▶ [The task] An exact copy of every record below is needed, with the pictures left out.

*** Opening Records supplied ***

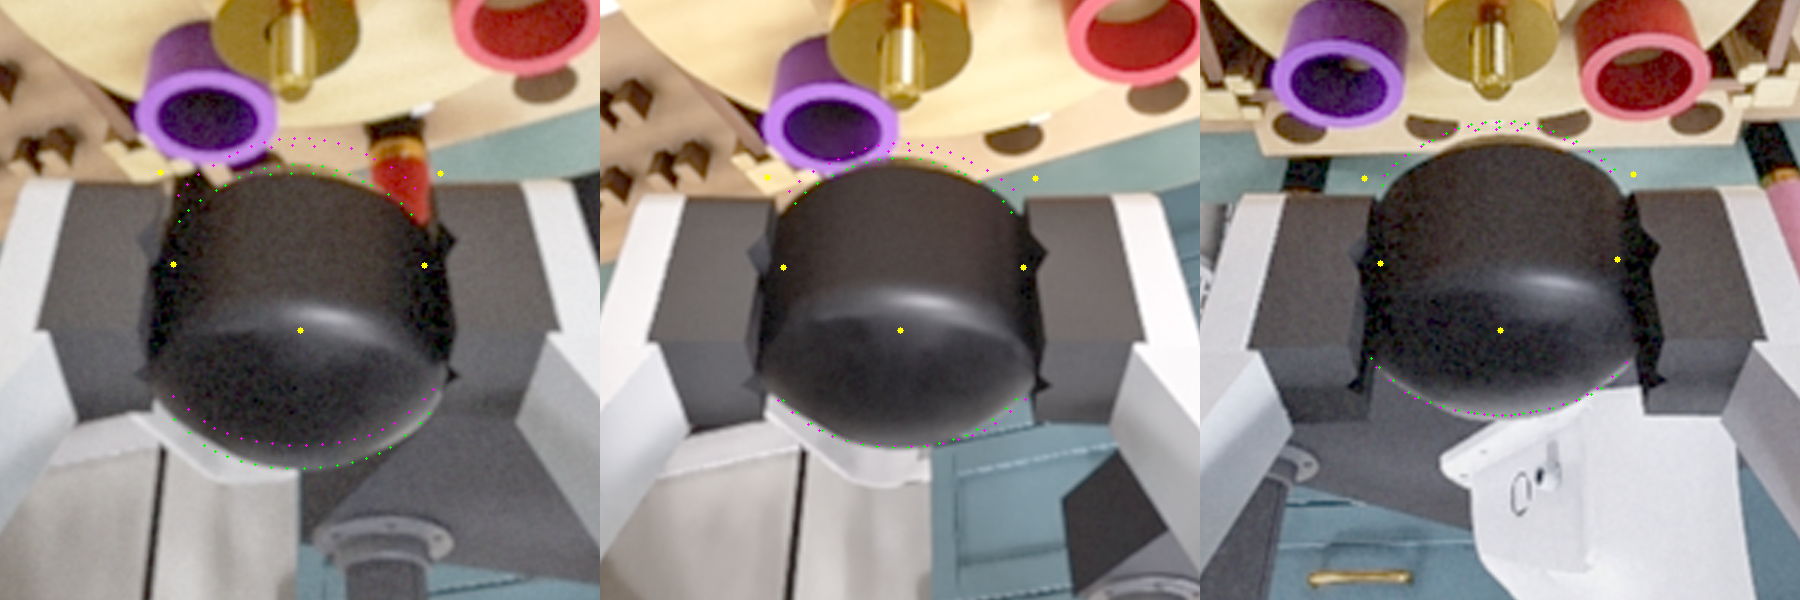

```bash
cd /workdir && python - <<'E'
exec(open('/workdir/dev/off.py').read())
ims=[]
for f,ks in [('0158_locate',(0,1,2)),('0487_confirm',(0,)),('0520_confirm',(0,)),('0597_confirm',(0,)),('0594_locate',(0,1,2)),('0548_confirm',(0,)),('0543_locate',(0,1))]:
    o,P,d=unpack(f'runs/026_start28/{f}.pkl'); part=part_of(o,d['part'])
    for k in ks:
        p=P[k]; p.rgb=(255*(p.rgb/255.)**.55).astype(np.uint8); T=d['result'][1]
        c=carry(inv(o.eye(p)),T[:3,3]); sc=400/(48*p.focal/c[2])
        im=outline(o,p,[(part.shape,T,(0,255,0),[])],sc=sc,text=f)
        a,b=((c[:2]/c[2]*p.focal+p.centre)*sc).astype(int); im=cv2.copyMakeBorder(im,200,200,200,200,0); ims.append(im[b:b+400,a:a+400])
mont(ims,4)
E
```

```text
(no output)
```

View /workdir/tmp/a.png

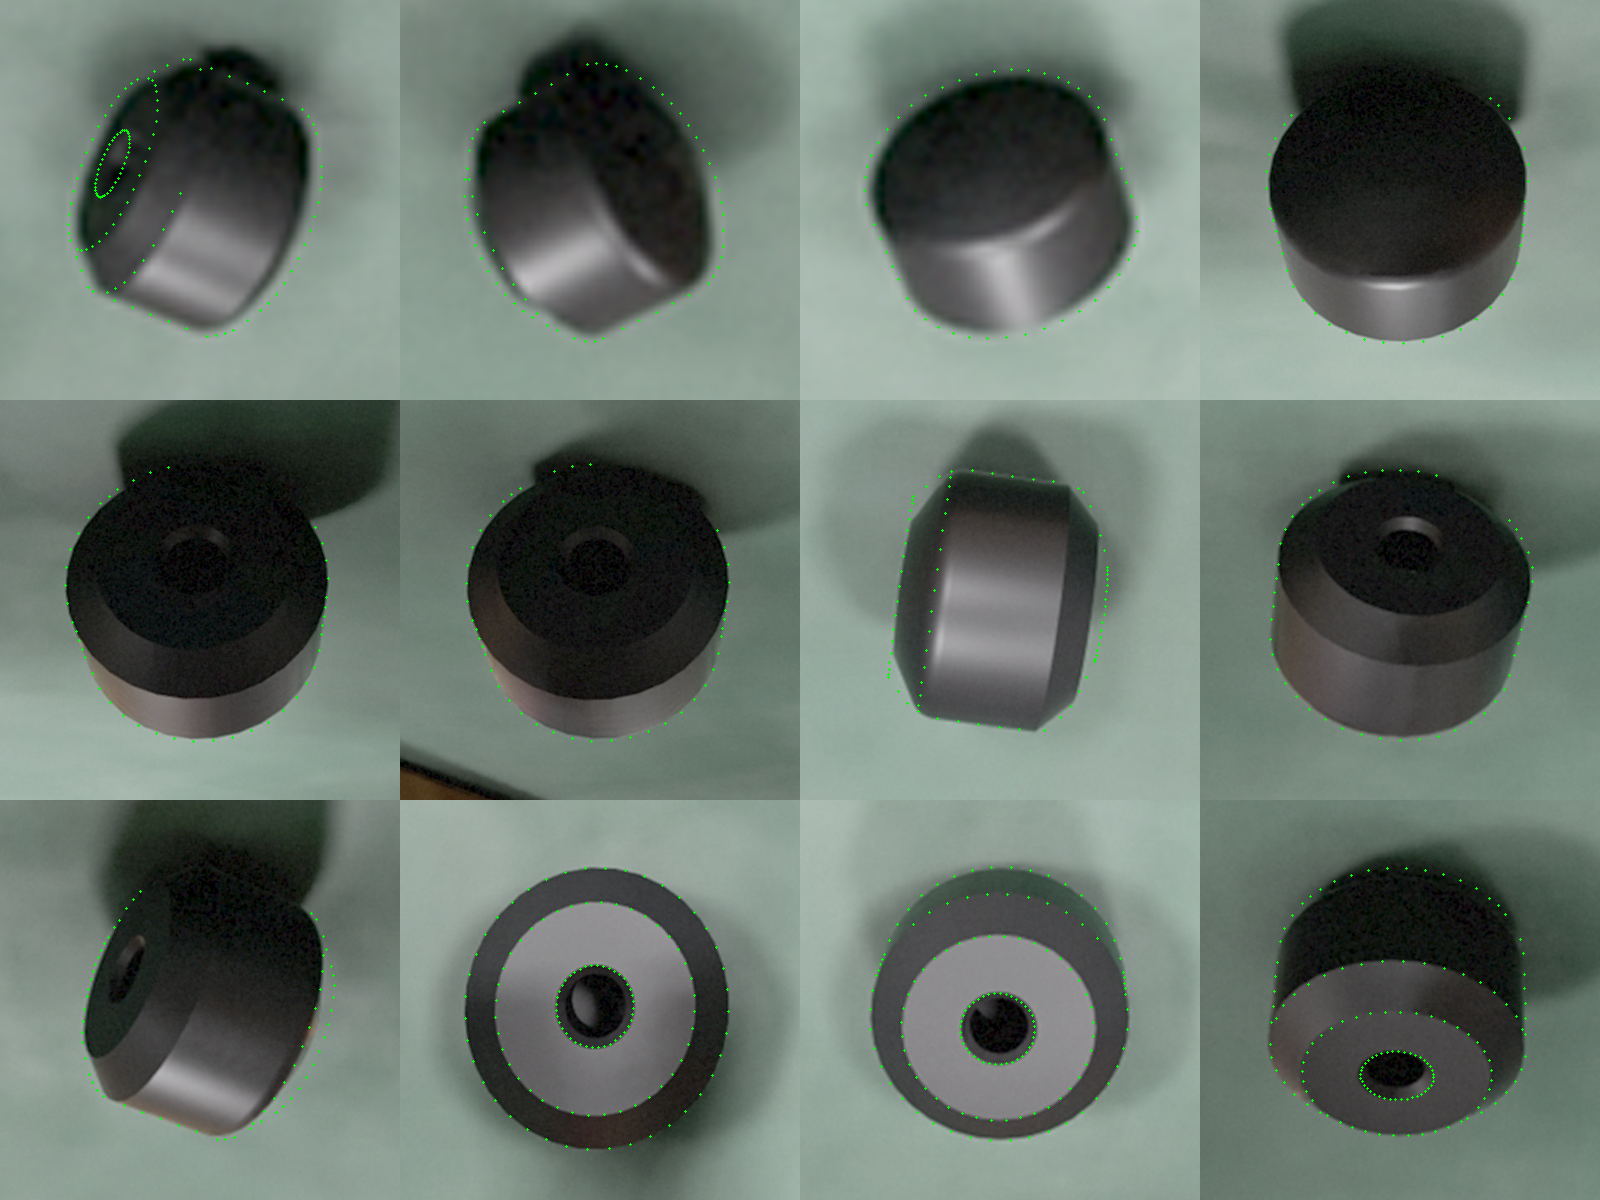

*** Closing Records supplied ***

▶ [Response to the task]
```bash
cd /workdir && python - <<'E'
exec(open('/workdir/dev/off.py').read())
ims=[]
for f,ks in [('0158_locate',(0,1,2)),('0487_confirm',(0,)),('0520_confirm',(0,)),('0597_confirm',(0,)),('0594_locate',(0,1,2)),('0548_confirm',(0,)),('0543_locate',(0,1))]:
    o,P,d=unpack(f'runs/026_start28/{f}.pkl'); part=part_of(o,d['part'])
    for k in ks:
        p=P[k]; p.rgb=(255*(p.rgb/255.)**.55).astype(np.uint8); T=d['result'][1]
        c=carry(inv(o.eye(p)),T[:3,3]); sc=400/(48*p.focal/c[2])
        im=outline(o,p,[(part.shape,T,(0,255,0),[])],sc=sc,text=f)
        a,b=((c[:2]/c[2]*p.focal+p.centre)*sc).astype(int); im=cv2.copyMakeBorder(im,200,200,200,200,0); ims.append(im[b:b+400,a:a+400])
mont(ims,4)
E
```

```text
(no output)
```

View /workdir/tmp/a.png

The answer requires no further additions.